For the next year and a half, she threw herself into the job with everything she had, waking up at 6 on Sunday mornings to write the following week’s “Art Scene” column. She put thousands of miles on her gold 1998 Mercedes wagon, crisscrossing the towns to interview artists, artisans, writers, gallerists, actors, entrepreneurs, chefs, musicians, and surfers. She was “an instantly recognizable figure at gallery openings and post-opening dinners in her smashing, almost-over-the-top outfits, brandishing a digital camera and a reporter’s notebook,” Mr. Green recalled.

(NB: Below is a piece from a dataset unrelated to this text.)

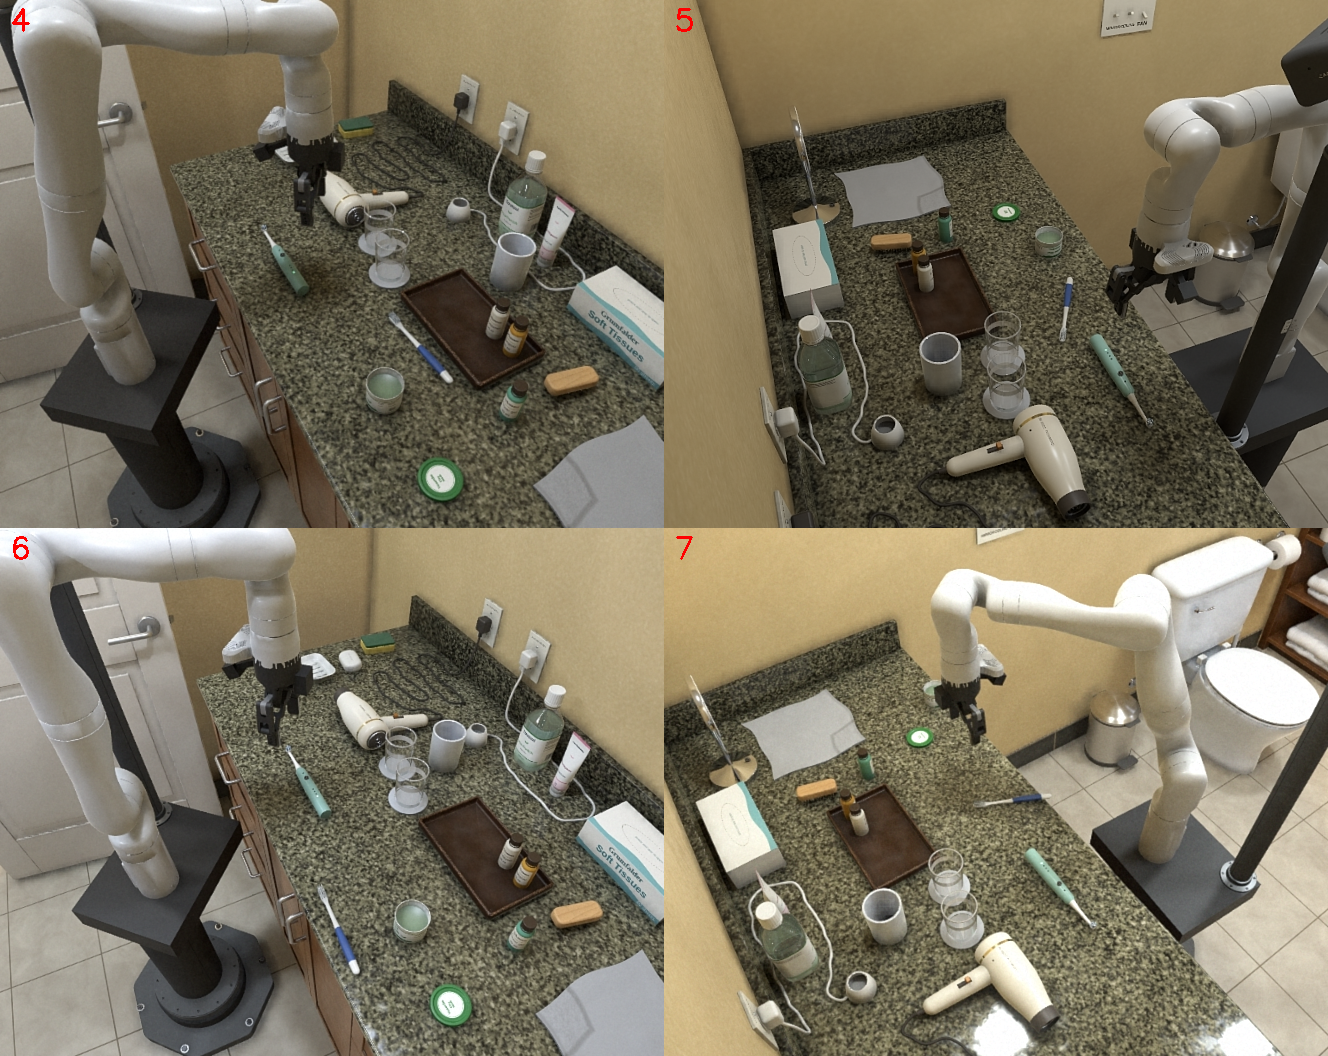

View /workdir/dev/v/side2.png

In addition to her sisters, Brigit Vucic of Buffalo and Margaret Gullickson of Colorado Springs, her nephews Joseph Vucic and Sam Vucic, and Finn Gullickson and Leo Gullickson, survive.
Ms. Fasolino was cremated. Some of her ashes will be buried next to her mother in a family plot at St. Charles Borromeo Church in Gardiner, N.Y., at noon on Saturday, followed by a small memorial at 2:30 at the Mohonk Mountain House in New Paltz. A South Fork memorial is being planned for the near future. The rest of her ashes will be buried under a tree on Mr. Green’s property, next to the ashes of Quincy, the dog they had together.